Conexões de Saberes-UFG

17 março, 2007

Conectando saberes: saúde e ciências humanas

Uma análise superficial das ciências revelaria um distanciamento, considerado por muitos como óbvio, entre a saúde e as ciências humanas, entidades paralelas, porém distintas e particulares o suficiente para impedir qualquer ligação entre ambas. Entretanto, existe uma estreita relação entre saúde, arte, filosofia, história, que não pode ser esquecida, como tem feito a sociedade moderna, quando separa a saúde das ciências humanas. Não é saúde também um objeto de estudos das ciências humanas?

O sistema neoliberal, com sua lógica mercantilista e reducionista, distanciou totalmente a saúde de valores humanísticos, tornando o profissional de saúde um prestador de serviço e o paciente, um cliente. Isto transformou a relação profissional – paciente, relação esta até então estreitada em laços humanizados, em uma relação mercadológica, de simples troca de serviço.

Ao criar o Projeto HumanizaSUS, o Ministério da Saúde inicia um trabalho de (re)humanização da saúde, tentando resgatar para a saúde pública valores corrompidos pelo sistema neoliberal com sua lógica mercantilista. Nesse contexto, oferecer saúde não significa apenas atender a doença do paciente, mas sim, reverter esta lógica, de forma a levar em conta, também, as questões psicológicas e culturais, para um atendimento integral ao cidadão. Para conseguir isso, é preciso sem dúvida que a saúde esteja totalmente inserida no contexto das ciências humanas e sociais, reaproximando esses saberes distintos, porém indissociáveis.

Para corroborar com esta nova perspectiva de saúde, as atuais Diretrizes Curriculares Nacionais para o Curso de Medicina, estabelecem que a “estrutura do curso de Medicina deverá incluir dimensões éticas e humanísticas, desenvolvendo no aluno atitudes e valores orientados para a cidadania”. Desta forma, o profissional da saúde deve atuar na perspectiva da integralidade da assistência, com senso de responsabilidade social e compromisso com a cidadania, como promotor da saúde integral do ser humano.

A saúde perdeu seu caráter humanista devido à enorme influência que a prática médica sofreu de uma visão reducionista e mercantilista, tanto de Homem como de Ciência. Para frear este processo de (des) humanização da saúde, faz-se necessário abortar toda e qualquer tentativa de distanciar a saúde da arte, da cultura, da filosofia, e porque não dizer da literatura. Aliás, já há algum tempo, a literatura vem tentando conectar arte e saúde. A literatura, em certo sentido, modificou e aproximou a relação entre saúde e arte, ao se tornar porta-voz, em muitas ocasiões, das necessidades e anseios do brasileiro no que se refere às suas condições de saúde.

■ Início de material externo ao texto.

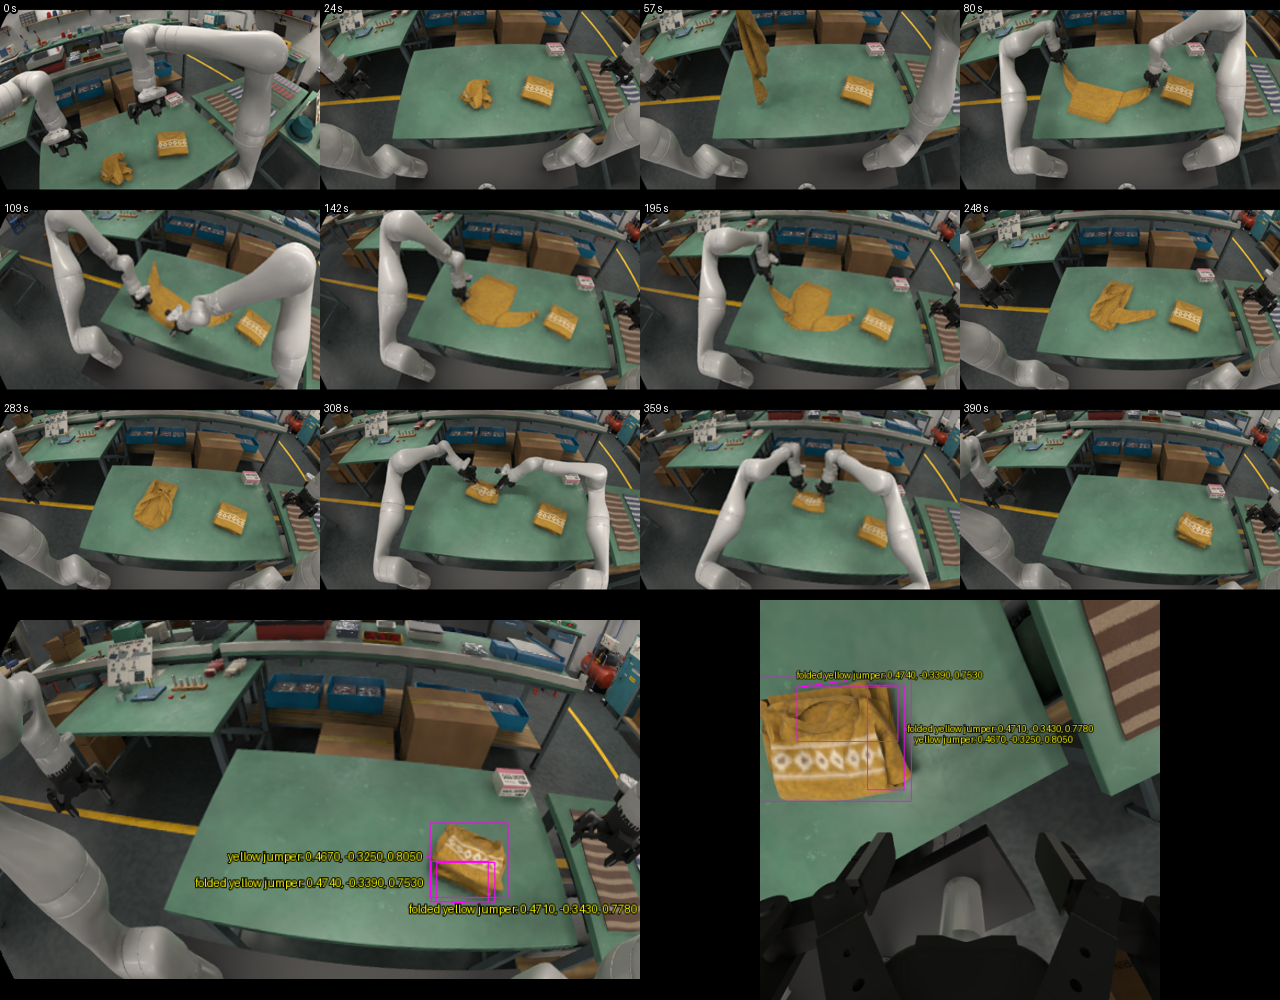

Conectar saúde com arte, ética, filosofia, sociologia, literatura e muitas outras áreas do conhecimento deve ser o passo inicial para o rompimento do paradigma neoliberal que fragmenta o conhecimento em partes distintas e não relacionadas com o todo. O homem deve ser compreendido em suas implicações psicológicas, sociais, relacionais, históricas, antropológicas e culturais.

Parafraseando Godofredo Rangel em fala sobre Euclides da Cunha - “o grande triunfo de Euclides foi meter um pouco de ciência na literatura” - , diríamos que o grande triunfo do homem contemporâneo será introduzir um pouco de arte, de cultura, de ética e de sociologia na ciência da saúde. Apesar de separadas cartesianamente, a saúde e as ciências humanas precisam andar juntas para se garantir saúde em sentido amplo a todos os Jecas Tatus espalhados pelo Brasil.

Enquanto esses saberes forem pensados como antagônicos, continuará existindo um modelo assistencialista que exclui e impede que todos, sem distinção de cor, raça ou status social tenham acesso a uma saúde de qualidade, integral e, acima de tudo, humanizada, capaz de compreender os intricados fenômenos históricos, sociais e emocionais que permitem à pessoa construir seu adoecer.

Alan, estudante de medicina e bolsista.